Designing Employee Reinforcement
Timing may not be everything in employee motivation, but it's a big piece of the puzzle
By John Jack
April 5, 2011
The economic dilemma we’re facing today has tentacles that reach into every organization, both public and private. Even the United States Postal Service is in trouble. A recent Associated Press article reported “Post office red ink hits $8.5 billion,” despite cuts of 100,000 jobs, efforts to improve productivity, and ever-higher stamp prices.
Too many payrolls were out of line with revenues, as were benefits and entitlements. So both government agencies and companies overhauled themselves and released people.

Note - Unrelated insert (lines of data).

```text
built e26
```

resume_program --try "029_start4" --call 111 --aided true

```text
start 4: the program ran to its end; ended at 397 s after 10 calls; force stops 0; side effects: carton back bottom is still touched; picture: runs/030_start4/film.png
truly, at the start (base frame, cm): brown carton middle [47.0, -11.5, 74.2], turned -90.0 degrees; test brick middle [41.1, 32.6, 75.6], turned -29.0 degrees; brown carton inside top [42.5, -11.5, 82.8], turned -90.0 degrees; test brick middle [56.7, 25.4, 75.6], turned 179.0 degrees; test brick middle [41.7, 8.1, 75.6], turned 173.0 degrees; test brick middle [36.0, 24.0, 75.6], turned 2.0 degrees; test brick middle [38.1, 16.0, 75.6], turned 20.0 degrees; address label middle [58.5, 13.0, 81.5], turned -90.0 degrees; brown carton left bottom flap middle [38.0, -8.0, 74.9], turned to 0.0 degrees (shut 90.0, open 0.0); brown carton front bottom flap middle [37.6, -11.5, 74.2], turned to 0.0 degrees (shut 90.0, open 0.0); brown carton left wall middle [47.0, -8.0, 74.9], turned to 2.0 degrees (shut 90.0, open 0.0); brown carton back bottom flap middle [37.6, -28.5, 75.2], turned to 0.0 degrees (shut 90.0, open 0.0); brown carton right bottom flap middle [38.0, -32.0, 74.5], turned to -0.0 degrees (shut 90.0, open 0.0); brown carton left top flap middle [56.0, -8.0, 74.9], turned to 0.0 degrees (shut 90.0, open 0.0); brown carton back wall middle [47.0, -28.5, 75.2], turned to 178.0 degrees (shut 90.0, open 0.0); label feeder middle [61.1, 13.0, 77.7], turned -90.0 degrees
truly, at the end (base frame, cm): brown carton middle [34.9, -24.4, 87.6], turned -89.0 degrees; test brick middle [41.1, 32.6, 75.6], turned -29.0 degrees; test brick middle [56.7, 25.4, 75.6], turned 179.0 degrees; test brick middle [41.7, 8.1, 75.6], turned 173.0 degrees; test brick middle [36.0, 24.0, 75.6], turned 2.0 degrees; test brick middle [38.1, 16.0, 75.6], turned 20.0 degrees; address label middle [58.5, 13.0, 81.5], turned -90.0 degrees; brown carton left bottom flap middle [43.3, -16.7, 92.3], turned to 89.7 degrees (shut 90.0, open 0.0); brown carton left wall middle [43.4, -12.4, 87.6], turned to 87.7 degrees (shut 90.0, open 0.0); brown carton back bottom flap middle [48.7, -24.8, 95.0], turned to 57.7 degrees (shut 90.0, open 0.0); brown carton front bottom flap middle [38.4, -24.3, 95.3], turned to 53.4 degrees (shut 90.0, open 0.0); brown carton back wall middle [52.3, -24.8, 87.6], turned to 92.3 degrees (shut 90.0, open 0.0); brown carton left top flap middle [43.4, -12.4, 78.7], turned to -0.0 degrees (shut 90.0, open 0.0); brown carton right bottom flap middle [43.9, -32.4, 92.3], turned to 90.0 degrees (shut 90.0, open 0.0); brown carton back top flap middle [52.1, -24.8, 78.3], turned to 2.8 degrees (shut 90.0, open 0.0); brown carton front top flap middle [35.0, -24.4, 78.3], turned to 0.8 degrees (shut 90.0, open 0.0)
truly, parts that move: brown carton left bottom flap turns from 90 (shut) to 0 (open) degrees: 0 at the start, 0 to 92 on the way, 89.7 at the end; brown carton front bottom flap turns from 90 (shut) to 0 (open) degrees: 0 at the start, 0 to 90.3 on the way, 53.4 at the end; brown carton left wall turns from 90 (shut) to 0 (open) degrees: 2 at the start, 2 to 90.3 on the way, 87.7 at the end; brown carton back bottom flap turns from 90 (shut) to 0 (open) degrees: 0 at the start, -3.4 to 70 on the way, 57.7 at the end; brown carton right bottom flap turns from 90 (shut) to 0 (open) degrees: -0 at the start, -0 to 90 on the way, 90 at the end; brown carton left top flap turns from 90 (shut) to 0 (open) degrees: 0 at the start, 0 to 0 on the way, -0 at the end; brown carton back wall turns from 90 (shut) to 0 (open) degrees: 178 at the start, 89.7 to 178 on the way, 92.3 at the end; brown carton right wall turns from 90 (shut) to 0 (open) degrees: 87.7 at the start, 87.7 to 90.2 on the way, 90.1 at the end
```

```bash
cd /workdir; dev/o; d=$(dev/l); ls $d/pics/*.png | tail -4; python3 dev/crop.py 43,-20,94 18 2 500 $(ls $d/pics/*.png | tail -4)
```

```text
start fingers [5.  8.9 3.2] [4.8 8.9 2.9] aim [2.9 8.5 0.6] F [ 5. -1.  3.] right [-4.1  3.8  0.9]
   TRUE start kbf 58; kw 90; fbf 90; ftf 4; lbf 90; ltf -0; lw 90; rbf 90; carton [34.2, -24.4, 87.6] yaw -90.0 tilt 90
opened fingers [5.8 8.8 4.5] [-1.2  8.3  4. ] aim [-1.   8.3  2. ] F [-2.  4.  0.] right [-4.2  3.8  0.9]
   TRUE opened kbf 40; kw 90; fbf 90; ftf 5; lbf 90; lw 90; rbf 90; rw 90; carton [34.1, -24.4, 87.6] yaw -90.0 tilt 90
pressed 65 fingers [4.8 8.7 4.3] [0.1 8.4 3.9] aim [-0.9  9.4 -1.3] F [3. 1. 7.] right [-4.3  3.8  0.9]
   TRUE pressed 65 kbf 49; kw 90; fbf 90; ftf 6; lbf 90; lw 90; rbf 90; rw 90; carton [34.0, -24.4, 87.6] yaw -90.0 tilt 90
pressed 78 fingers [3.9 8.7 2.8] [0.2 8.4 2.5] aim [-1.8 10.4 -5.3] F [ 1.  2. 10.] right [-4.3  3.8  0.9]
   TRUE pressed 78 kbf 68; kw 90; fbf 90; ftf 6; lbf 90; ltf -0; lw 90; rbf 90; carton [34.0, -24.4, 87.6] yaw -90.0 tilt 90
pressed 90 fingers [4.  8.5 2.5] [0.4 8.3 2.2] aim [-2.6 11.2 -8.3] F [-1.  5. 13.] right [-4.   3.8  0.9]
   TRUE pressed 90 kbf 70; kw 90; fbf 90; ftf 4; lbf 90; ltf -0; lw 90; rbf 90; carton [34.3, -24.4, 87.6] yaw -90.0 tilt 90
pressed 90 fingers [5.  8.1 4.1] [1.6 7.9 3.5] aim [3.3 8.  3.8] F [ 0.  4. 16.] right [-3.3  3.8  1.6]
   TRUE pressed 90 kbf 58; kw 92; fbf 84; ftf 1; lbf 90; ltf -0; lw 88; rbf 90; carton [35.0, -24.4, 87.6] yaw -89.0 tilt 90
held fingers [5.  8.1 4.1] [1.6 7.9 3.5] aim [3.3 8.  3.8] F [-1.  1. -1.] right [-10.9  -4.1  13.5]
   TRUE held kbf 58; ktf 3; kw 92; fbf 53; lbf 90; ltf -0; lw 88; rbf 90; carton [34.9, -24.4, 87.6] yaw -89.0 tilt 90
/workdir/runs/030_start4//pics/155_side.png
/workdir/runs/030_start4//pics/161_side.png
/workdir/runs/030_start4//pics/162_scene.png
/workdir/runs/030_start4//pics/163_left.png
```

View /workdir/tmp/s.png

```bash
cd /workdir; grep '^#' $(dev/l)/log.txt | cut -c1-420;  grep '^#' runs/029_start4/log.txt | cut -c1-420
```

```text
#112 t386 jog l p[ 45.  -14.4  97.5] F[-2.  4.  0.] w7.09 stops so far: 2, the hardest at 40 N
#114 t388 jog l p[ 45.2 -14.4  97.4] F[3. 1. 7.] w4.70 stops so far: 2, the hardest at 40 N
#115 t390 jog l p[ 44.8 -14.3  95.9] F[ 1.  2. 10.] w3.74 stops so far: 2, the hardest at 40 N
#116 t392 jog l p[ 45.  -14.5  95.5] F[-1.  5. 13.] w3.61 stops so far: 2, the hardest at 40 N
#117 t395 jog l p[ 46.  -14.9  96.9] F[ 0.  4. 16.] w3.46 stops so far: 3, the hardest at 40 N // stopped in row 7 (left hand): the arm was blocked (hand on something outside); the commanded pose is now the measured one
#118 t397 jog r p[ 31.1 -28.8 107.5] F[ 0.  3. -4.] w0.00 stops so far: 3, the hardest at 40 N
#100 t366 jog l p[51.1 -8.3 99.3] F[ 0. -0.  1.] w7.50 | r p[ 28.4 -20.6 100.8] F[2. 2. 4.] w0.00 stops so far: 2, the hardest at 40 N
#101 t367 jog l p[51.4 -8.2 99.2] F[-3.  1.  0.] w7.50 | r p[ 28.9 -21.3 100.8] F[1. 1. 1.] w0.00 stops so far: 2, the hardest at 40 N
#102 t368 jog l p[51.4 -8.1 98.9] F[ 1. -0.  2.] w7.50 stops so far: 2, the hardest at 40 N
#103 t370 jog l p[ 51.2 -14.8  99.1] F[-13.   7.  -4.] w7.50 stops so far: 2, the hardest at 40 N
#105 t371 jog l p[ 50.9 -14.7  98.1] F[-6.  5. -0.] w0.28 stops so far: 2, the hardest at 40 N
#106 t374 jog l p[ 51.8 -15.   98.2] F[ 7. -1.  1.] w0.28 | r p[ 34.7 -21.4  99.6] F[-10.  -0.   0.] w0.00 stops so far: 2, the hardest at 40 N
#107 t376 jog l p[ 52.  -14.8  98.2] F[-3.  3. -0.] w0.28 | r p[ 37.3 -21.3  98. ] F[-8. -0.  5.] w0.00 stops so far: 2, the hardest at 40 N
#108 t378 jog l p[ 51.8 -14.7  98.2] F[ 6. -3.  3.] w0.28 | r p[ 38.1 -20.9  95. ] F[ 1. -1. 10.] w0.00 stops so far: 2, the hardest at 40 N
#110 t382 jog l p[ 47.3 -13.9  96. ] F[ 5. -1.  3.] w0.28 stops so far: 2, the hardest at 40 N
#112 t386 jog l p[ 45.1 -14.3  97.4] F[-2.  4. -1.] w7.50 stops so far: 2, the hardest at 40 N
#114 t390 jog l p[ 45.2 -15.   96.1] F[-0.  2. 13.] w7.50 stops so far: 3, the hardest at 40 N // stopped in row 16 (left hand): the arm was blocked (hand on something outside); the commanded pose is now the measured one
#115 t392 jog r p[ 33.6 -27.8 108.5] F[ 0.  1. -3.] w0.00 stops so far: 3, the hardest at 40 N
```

The days of automatic raises and benefits are over, at least for the foreseeable future. And, predictably, this has prompted a sharp decline in employee satisfaction, according to Towers Watson Consulting, which also pointed out that many dissatisfied workers are just “staying on” until the job market improves—not a recipe for productivity or morale.
We need to adjust our thinking about how we compensate and motivate our workforces. In short, we need to inspire our people in ways that are both effective and affordable.
A good way to start is to think less about rewarding results and more about reinforcement of positive behaviors required to produce the results. This is a simple and effective methodology that, when deployed properly, can create a positive and enthusiastic work environment.
The science behind behavioral reinforcement was pioneered by B. F. Skinner, a Harvard professor who studied the ways in which the reinforcement (rewarding) of behaviors can shape future behaviors. He learned that when behaviors are reinforced, they tend to be repeated and grow stronger. Behaviors that aren’t reinforced in one way or another generally are not repeated.
Skinner described four reinforcement schedules. Two are based on time, and two are predicated on the number of times a behavior occurs.
This is the most commonly used reinforcement schedule because it’s the easiest to use. Think of paychecks, for example. They’re generated on a regular, or fixed, interval of time. This makes sense, as people need to know when they will get paid.
But there’s a negative side to fixed-interval reinforcement in that it tends to become expected and generates little excitement or enthusiasm. In fact, this is the least effective reinforcement schedule, in terms of changing or improving behaviors. Moreover, behaviors elicited on a fixed-interval basis tend to extinguish when the reinforcement is withdrawn.
Here, behaviors are reinforced on a variable, as opposed to fixed-interval, basis. The period of time required to earn the reinforcement varies and is not announced in advance. You might start with once a week, then once every two or three weeks, then back to once a week, and so on. An appropriate application of this would be the reinforcement of perfect attendance. The reinforcement might be the announcement of a casual clothes day or an extra half-day of vacation for those who don’t miss work for a specified (and unannounced) period of time.
Since the reinforcement arrives at unpredictable times, it creates a sense of surprise and suspense. This approach is considerably less costly than a fixed-interval schedule, and the behaviors are less likely to extinguish when the reinforcement is discontinued (without notice).
This is similar to the fixed-interval approach but is based on a fixed number of times a behavior occurs, rather than on when it happens. Piece rates are typical of fixed-ratio reinforcement. A worker is paid based on how many items he or she produces, or how many sales are made.
Once the ratio of behaviors to rewards is established, it seldom or never changes. It lacks the intrigue of variable reinforcement, but it can be effective as a form of incentive.
Here, a desired behavior is reinforced after a variable, or unfixed, number of responses has occurred. This is a powerful driver of behaviors, one that prompts salespeople to make call after call, as they never know when a call will result in a sale.
Perhaps the best example of variable ratio reinforcement is a slot machine. One never knows how many times the handle must be pulled before a reward is dispensed. And, in this case, the reward—a jackpot—is variable, as well, combining both fixed and variable-ratio schedules. This is by far the most effective means of behavior reinforcement and can even become addictive, as we’ve seen in those who become hooked on gambling.
Both variable ratio and variable interval schedules require time and repetition to become effective because individuals need to understand how their actions will affect the potential rewards.
In addition to choosing the appropriate schedule of reinforcement, it’s also important to select appropriate reinforcers—they must be suited to the demographics of the audience—and the type and degree of difficulty of the behaviors required to trigger them. A simple “thank you for doing a great job” is always appropriate. A reserved parking spot is a nice option in some situations, and a random chance of earning a trip to a resort might be appropriate in others. Desk items—symbols of achievement—are inexpensive.
If the targeted behavior is unusually difficult or time-consuming, such as making a large sale, the reinforcement needs to be substantial in nature, valuable, and highly desired. But remember that, unlike bonuses or incentives, which are announced well in advance, the most effective forms of reinforcement are spontaneous and unannounced. They don’t set precedents and can be discontinued or changed without notice.